Your pay depends on your productivity and occupation. If you earn roughly the same as others in your job, with the precise level determined by your performance, then you’re paid market value. And who can question something as objective and impersonal as the market? That, at least, is how many of us tend to think. But, we need to think again, according to Jake Rosenfeld, associate professor of sociology in Arts & Sciences at Washington University in St. Louis.
With his new book, “You’re Paid What You’re Worth,” Rosenfeld challenges the idea that we’re paid according to objective criteria, while placing power and social conflict at the heart of economic analysis.
“The core question that animates me — at least in my day job — is who gets what and why? This is the book I’ve been thinking of writing for a few decades now, and my hope is that I’ve provided a new perspective to everyone out there who has ever wondered about what determines that number on their paycheck,” Rosenfeld said.
Job performance and occupational characteristics do play a role in determining pay, but judgments of productivity and value are also highly subjective, according to Rosenfeld. What makes a lawyer more valuable than a teacher? How do you measure the output of a police officer, a professor, or a reporter? Why, in the past few decades, did CEOs suddenly become hundreds of times more valuable than their employees?
The answers lie not in objective criteria but in battles over interests and ideals. In this context four dynamics are paramount: power, inertia, mimicry and demands for equity. Power struggles legitimize pay for particular jobs, and organizational inertia makes that pay seem natural. Mimicry encourages employers to do what peers are doing. And workers are on the lookout for practices that seem unfair.
Drawing on cutting-edge economics, original survey data and compelling stories, Rosenfeld’s new book shows how these dynamics play out in real-world settings.
Economic inequality in America: How did we get here?
“There is nothing inevitable about our present moment of skyrocketing inequality — of some lucky individuals capturing so much of the nation’s income, while many more struggle to get by,” Rosenfeld said. “We as a country made a series of decisions to get us to where we are, meaning that it is within our control to undo the damage.”
Income inequality in the U.S. is the highest of all the G7 nations, according to data from the Organization for Economic Cooperation and Development. But it wasn’t always this way.
“It’s been a decades-long process of employers gaining more and more power over pay-setting, with many employees relegated to accepting whatever amount their bosses offer,” Rosenfeld said. “A big — though not the only — part of this story is the drastic decline of organized labor in this country, alongside the rise of a new management philosophy that maintains that profits should be redistributed upward, not shared broadly with workers.”
As the recent election and current debate over raising the federal minimum wage has shown, there is growing sentiment among Americans that the current system is seriously misaligned.

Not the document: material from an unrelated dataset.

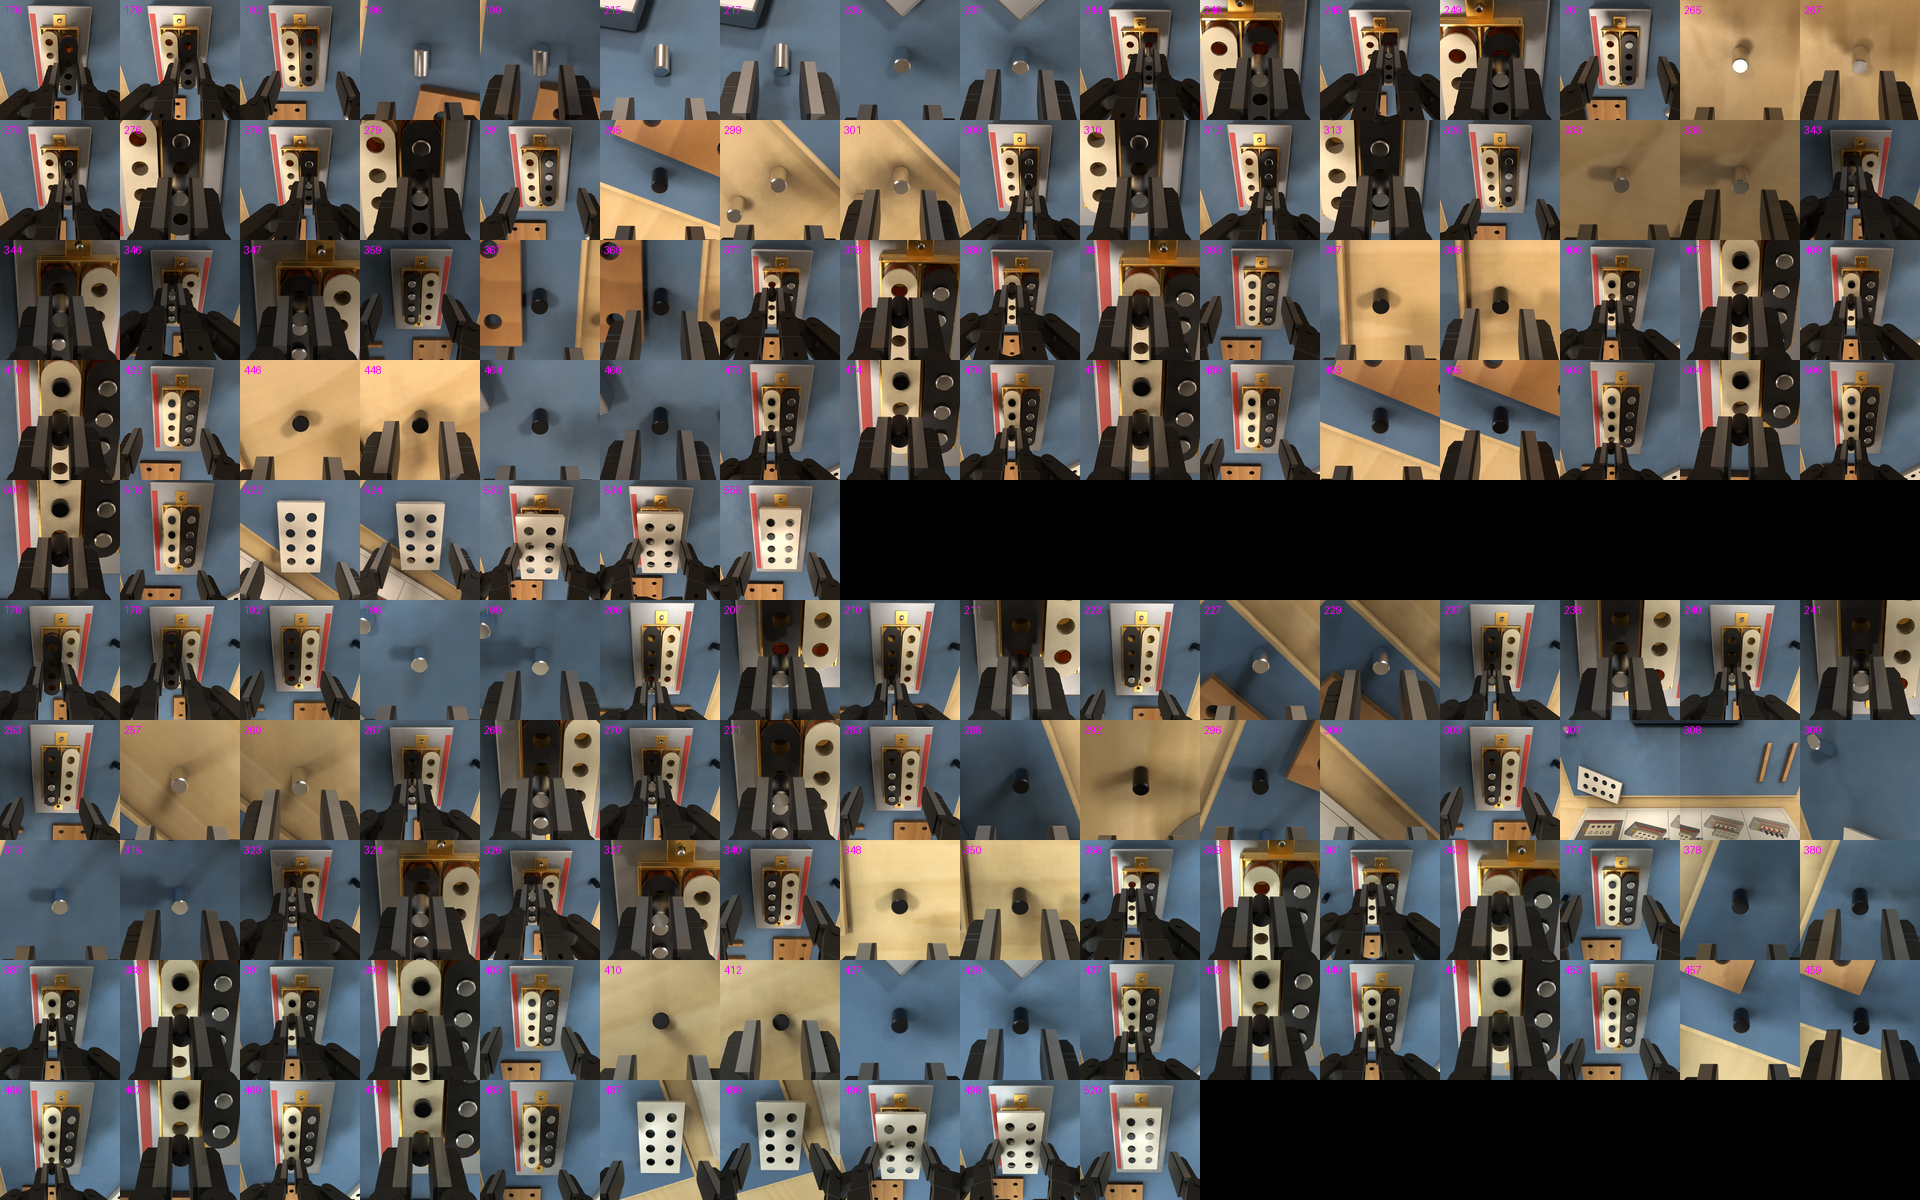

Yet there is no clear consensus on how to rebalance the system.
“Looking historically and cross-nationally, there really isn’t a clear example of a country that’s managed to share its prosperity broadly and that lacks a powerful labor movement of some sort,” Rosenfeld said.
“So absent a revitalization of organized labor in this country, it’s hard to imagine a steep reduction in economic inequality. But a reawakened labor movement need not look nor act like its mid-20th-century forebear — there are examples to choose from assuming the political and popular will is there.”